- Coordinates: 35°11′N 21°25′E﻿ / ﻿35.18°N 21.41°E

= L'Atalante basin =

Anoxic hypersaline brine basin at the bottom of the Mediterranean Sea

L'Atalante basin is a hypersaline brine lake at the bottom of the Mediterranean Sea about 192 km west of the island of Crete. It is named for the French L'Atalante, one of the oceanographic research vessels involved in its discovery in 1993. L'Atalante and its neighbors the Urania and Discovery deep hyper saline anoxic basins (DHABs) are at most 35,000 years old. They were formed by Messinian evaporite salt deposits dissolving out of the Mediterranean Ridge and collecting in abyssal depressions about 3000 m deep. L'Atalante is the smallest of the three; its surface begins at about 3500 m below sea level.

==Description and biology ==
The L'Atalante basin's salinity is near saturation at 365 g/L (about 8 times that of ordinary seawater), which prevents it from mixing with the oxygenated waters above; therefore, it is completely anoxic. The approximately 1.5 m halocline between the seawater above and brine below teems with bacterial and archaeal cells: they are chemoautotrophs, which feed on ammonia from the brine but cannot function without some oxygen. Members of archaeal anaerobic methane oxidizers group 1 (ANME-1) and haloarchaea are found only in the halocline zone. No group of organisms manages to prosper in all three zones. In the brine, there are fewer cells; extremophiles predominate, including members of the deep-sea hydrothermal vent euryarchaeota (DHVEs), Methanohalophilus and Pseudomonadota (formerly Proteobacteria). Eukaryotes are also found in l'Atalante, including ciliates (45%), dinoflagellates (21%) and choanoflagellates (10%).

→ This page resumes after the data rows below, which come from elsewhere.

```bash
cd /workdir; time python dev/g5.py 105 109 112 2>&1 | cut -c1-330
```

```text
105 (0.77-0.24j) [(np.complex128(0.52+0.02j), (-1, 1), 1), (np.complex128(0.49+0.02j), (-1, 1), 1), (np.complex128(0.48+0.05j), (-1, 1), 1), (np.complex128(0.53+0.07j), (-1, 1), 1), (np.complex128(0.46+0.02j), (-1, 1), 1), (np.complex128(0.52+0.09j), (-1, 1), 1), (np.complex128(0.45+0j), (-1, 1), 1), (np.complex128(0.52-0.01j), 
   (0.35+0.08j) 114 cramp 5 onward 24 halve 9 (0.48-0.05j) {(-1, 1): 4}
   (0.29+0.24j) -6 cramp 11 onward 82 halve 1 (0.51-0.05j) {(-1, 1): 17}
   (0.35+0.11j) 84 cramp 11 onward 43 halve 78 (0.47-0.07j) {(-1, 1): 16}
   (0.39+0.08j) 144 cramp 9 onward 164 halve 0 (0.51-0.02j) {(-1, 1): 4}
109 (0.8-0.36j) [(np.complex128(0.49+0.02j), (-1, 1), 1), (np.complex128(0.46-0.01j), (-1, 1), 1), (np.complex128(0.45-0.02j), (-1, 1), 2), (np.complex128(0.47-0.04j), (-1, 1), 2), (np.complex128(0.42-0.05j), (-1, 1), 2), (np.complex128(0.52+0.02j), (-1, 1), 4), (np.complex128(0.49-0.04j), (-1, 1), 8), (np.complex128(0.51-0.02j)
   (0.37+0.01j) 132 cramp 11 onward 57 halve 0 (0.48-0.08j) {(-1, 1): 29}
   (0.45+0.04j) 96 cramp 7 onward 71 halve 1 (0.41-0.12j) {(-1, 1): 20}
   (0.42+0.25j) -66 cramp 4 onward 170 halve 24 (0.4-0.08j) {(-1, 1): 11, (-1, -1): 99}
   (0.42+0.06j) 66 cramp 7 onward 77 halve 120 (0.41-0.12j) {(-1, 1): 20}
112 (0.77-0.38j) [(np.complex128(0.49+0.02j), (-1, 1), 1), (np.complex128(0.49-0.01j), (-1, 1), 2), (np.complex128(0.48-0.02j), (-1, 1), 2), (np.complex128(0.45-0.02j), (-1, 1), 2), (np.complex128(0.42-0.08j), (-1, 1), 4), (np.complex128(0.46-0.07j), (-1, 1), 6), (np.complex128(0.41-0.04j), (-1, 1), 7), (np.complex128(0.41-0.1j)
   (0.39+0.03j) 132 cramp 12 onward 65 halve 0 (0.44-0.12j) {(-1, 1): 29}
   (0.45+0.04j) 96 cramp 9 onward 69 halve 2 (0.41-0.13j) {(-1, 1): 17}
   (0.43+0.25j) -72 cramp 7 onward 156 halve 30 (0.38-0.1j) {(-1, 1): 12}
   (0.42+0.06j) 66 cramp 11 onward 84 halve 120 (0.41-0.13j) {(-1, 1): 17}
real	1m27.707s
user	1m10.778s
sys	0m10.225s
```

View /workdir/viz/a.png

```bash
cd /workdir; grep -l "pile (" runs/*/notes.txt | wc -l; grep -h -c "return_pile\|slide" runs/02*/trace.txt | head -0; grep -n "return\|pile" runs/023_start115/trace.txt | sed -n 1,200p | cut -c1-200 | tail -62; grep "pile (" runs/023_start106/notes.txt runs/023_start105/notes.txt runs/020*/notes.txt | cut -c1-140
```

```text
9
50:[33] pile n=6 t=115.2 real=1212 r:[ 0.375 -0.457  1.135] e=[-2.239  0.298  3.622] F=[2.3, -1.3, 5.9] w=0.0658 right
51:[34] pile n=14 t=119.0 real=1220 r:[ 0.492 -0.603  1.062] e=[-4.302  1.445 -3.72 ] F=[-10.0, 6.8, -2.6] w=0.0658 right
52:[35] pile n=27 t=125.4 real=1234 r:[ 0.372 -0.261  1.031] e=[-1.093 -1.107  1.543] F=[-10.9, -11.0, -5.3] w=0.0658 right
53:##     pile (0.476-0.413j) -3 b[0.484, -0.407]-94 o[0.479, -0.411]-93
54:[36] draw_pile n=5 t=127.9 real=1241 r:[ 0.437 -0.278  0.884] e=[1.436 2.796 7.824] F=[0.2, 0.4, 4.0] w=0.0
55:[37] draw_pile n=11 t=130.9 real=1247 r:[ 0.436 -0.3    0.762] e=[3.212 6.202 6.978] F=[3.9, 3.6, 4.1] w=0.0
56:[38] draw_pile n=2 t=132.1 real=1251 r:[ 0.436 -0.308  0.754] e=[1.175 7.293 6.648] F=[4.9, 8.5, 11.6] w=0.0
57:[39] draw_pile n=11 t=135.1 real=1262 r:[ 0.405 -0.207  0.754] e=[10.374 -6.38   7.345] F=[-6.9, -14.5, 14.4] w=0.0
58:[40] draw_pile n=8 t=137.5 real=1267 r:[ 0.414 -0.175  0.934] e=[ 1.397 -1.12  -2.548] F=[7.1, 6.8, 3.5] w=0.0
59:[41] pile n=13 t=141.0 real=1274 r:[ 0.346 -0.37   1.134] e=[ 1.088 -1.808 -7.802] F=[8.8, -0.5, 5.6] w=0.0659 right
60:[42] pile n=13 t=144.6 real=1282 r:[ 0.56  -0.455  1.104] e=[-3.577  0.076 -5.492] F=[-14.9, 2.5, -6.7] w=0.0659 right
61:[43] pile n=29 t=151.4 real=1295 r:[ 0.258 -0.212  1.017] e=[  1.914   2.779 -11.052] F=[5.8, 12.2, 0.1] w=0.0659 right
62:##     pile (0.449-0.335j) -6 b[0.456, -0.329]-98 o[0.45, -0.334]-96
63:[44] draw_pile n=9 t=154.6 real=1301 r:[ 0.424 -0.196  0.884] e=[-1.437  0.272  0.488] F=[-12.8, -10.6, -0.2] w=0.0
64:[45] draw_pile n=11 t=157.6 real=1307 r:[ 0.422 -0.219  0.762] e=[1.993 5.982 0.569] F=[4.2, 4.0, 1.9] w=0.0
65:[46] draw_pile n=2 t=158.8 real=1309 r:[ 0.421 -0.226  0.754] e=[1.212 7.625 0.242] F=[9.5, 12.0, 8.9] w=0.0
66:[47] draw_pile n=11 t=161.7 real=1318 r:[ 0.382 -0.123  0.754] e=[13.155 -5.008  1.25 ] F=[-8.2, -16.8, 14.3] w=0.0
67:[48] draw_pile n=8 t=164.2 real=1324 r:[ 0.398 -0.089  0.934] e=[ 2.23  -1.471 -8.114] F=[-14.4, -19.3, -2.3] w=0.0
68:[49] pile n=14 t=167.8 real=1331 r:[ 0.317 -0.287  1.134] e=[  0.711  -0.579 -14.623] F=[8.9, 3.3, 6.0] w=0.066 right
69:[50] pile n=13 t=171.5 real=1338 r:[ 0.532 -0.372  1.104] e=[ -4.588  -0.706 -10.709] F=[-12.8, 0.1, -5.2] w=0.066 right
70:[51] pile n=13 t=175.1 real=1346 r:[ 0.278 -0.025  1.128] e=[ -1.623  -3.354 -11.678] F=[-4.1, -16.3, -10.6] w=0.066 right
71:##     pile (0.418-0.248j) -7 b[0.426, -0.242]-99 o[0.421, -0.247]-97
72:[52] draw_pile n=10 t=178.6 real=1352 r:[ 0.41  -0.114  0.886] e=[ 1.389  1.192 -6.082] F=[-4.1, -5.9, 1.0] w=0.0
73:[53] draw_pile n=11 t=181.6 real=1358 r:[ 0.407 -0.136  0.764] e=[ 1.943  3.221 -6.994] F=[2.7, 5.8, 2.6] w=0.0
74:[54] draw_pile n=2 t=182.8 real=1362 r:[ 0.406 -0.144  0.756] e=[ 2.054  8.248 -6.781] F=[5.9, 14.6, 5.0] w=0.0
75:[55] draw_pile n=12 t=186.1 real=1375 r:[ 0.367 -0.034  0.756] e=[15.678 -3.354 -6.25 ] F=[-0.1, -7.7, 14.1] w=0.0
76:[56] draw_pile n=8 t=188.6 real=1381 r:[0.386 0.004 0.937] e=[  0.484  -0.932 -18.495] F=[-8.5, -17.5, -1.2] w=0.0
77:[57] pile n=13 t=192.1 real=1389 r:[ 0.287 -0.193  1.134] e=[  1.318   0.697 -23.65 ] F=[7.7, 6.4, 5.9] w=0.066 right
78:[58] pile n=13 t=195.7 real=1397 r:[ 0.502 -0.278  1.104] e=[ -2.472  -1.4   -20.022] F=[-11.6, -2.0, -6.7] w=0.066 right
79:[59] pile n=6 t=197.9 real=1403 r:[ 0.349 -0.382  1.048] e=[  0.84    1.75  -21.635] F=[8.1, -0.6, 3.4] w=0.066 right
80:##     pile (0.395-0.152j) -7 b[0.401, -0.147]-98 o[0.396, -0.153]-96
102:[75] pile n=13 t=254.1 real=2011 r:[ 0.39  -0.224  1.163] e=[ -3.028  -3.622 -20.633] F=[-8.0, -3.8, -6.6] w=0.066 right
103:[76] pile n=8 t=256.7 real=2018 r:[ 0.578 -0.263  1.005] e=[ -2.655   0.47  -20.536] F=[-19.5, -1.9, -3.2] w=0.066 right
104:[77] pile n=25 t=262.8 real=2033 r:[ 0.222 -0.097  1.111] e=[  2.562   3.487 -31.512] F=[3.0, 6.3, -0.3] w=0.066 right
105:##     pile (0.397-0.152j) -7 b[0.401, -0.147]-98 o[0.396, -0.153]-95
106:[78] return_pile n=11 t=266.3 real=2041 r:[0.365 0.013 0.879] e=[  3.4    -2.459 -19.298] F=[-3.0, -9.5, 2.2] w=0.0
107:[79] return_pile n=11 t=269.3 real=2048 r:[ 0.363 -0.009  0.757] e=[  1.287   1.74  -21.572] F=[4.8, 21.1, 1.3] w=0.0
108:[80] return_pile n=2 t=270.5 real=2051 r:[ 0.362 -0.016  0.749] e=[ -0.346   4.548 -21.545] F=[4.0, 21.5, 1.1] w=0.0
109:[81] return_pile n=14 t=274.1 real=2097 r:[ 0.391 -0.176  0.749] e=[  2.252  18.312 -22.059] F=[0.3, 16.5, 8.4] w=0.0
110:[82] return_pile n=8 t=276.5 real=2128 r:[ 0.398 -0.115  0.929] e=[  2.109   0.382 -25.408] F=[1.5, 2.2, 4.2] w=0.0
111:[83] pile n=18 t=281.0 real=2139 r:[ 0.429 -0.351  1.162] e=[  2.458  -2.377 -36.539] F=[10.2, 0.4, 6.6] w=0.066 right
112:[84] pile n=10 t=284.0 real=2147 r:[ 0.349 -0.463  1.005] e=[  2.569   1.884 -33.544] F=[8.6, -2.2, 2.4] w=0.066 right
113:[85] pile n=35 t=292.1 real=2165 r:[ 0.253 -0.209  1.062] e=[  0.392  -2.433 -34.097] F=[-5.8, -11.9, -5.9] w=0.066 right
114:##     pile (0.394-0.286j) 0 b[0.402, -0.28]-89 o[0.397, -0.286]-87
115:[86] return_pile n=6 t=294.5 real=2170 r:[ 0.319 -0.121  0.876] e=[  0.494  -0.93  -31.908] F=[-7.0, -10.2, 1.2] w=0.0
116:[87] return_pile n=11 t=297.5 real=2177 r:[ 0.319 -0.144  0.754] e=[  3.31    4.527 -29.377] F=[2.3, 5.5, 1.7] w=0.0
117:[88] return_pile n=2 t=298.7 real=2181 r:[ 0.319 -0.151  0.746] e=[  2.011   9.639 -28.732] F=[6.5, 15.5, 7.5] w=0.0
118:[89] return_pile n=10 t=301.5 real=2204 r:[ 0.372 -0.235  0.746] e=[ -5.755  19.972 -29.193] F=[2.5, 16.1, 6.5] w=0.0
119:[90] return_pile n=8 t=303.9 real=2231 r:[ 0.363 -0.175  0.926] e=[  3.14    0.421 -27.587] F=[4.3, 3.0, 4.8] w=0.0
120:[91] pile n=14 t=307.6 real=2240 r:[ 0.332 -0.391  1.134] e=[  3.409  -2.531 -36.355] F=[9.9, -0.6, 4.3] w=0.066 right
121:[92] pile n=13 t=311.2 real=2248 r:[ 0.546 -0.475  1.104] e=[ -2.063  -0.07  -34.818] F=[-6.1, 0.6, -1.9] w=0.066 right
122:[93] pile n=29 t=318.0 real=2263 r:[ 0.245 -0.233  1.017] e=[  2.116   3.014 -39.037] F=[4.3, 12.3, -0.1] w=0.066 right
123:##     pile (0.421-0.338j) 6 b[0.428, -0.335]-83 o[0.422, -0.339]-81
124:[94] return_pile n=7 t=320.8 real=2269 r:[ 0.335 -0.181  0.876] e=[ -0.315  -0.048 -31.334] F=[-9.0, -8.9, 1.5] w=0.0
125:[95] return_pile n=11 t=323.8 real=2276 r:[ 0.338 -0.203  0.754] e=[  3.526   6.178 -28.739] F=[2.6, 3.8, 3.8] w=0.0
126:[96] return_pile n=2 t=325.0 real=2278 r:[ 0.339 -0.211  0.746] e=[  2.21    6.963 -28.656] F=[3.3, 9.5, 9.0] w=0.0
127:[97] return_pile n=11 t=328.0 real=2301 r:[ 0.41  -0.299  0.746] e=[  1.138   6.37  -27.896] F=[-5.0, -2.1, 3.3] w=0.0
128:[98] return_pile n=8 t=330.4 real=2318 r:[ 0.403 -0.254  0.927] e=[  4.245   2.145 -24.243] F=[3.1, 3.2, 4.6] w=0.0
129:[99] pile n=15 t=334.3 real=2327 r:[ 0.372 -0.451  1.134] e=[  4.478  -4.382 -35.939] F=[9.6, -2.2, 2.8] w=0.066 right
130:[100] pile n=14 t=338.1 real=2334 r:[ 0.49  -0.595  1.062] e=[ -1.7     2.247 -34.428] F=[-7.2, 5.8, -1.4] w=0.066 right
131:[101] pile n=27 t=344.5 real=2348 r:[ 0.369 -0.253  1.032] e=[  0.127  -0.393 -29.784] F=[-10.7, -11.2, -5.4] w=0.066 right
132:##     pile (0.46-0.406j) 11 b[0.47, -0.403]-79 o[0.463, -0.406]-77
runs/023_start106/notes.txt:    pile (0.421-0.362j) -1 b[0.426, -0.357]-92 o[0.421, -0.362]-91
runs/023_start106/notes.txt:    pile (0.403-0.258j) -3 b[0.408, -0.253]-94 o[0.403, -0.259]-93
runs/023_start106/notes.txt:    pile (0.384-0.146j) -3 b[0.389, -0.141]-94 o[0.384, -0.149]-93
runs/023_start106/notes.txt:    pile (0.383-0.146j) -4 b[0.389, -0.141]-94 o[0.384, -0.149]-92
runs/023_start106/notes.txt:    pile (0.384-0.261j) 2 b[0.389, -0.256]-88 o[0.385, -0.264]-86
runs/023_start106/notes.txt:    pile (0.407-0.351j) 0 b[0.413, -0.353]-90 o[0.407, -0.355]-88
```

The dark gray anoxic sediments at the bottom of L'Atalante lake are covered with a 1 cm loose black layer. Microbes found in the sediments are almost all (90%) various species of Bacillus. In 2010, three metazoan species, all in the Loricifera phylum, were discovered living in the sediment, the first multicellular lifeforms known to live entirely without oxygen.